Pima County Assessor Office in Tucson AZ
Property Tax Update Process
The Pima County Assessor doesn’t create property’s values. Consumers do. Comsumers determine the value based on what they pay for a Tucson home.
The Pima County Assessor has the obligation to analyze those transactions and appraise property. It determines the cash value of all property as of January 1 of the following year. The calculations used by the Pima County Assessor based on manuals and procedures dictated by the department of revenue.
The fact is, a prescribed “assessment year” isn’t a year at all. It is actually longer. Especially for Tucson home values. To review the year-specific valuation timelines go to the Pima County Assessor office website – Notice Information page.
It Takes Time
From the beginning of the data gathering to the mailing of tax bills takes roughly four and a half years. This timeline is set by Arizona Revised Statues and the Arizona Department of Revenue.
The majority of the Pima County Assessor’s effort is absorbed with the collection of sales affidavit data from Pima County Records. When Tucson homes are sold the transaction is filed with the Pima County Recorder. That data is used by the Pima County Assessor.
The Tucson home prices actually paid reflect the value of all the real estate in the area. Needless to say, market fluctuations cause values go up and down.
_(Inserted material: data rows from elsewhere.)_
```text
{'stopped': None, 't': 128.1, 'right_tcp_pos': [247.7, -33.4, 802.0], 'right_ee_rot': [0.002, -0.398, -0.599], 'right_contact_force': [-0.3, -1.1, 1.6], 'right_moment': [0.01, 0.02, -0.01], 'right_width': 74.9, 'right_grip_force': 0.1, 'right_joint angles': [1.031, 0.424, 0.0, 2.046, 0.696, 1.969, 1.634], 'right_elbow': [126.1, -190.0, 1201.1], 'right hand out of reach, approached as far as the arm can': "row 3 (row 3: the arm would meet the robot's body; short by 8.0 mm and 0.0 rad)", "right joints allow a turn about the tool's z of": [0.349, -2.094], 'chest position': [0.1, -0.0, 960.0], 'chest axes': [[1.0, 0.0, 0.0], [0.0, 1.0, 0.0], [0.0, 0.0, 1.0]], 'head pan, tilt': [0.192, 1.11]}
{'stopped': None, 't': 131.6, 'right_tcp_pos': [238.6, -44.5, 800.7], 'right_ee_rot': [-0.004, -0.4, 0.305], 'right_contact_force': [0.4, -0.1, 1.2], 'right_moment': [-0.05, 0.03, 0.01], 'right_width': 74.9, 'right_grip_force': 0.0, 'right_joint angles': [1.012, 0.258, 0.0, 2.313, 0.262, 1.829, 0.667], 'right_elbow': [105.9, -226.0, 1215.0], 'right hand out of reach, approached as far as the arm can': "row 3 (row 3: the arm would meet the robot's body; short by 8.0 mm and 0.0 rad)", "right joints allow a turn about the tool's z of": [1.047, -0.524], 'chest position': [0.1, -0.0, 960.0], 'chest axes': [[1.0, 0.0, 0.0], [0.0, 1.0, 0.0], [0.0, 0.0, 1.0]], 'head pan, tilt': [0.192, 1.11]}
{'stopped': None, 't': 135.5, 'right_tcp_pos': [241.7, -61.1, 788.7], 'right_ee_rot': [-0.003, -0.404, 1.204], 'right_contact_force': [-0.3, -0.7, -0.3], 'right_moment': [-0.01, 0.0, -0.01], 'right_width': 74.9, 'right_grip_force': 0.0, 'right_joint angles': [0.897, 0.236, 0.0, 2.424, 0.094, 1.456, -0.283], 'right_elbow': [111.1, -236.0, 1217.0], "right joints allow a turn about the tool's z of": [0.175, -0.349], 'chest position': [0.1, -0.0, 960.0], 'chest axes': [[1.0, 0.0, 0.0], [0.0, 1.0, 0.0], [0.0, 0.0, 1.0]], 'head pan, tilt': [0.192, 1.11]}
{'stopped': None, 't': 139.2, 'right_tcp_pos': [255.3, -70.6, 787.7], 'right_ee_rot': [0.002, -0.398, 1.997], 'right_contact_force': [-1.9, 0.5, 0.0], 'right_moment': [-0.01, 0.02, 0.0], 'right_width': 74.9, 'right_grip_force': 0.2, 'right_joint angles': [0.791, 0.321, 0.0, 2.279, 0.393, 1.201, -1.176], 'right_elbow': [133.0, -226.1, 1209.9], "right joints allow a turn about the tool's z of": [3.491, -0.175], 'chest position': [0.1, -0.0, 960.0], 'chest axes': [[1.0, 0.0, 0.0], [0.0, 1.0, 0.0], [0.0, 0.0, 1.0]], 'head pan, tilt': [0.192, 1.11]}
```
Usually, real property tends to appreciate in value. However, in a downturn, when the housing market and full cash values will drop.
When that happens, a constant question by home owners is why don’t full cash values on the valuation notice reflect current real estate prices?
Part of the answer is the length of the process. Two and a half years are required to collect sales data. Subsequently, 4 more months of analysis is done. After that, notices will be sent to homeowners.
Arizona is Unique
The State of Arizona is unique in that it uses two types of property values for Pima County property tax purposes. The Pima County Assessor must calculate both.
1) Full cash value is the value placed on the exact property by the Assessor.
2) Limited value is determined by applying a statutory formula for a specific tax year.
It is interesting to note that the calculation of the limited value may increase the limited value even though the full cash value decreases. The limited value rises each year until it equals the full cash value.
The assessed value derived from the limited value is the basis for computing primary taxes for the maintenance and operation of school districts, cities, community college districts, counties, and the state.
The assessed value derived from the full cash value is the basis for computing secondary taxes for bonds, budget overrides, and special districts, such as fire, flood control, and other limited purpose districts.
The Pima County Assessor office provides an appeals process for Pima County homeowners.
OK, so that is TMI regarding how the Pima County Assessor determines property tax values. However, it is something many of our Tucson Real Estate clients want to know.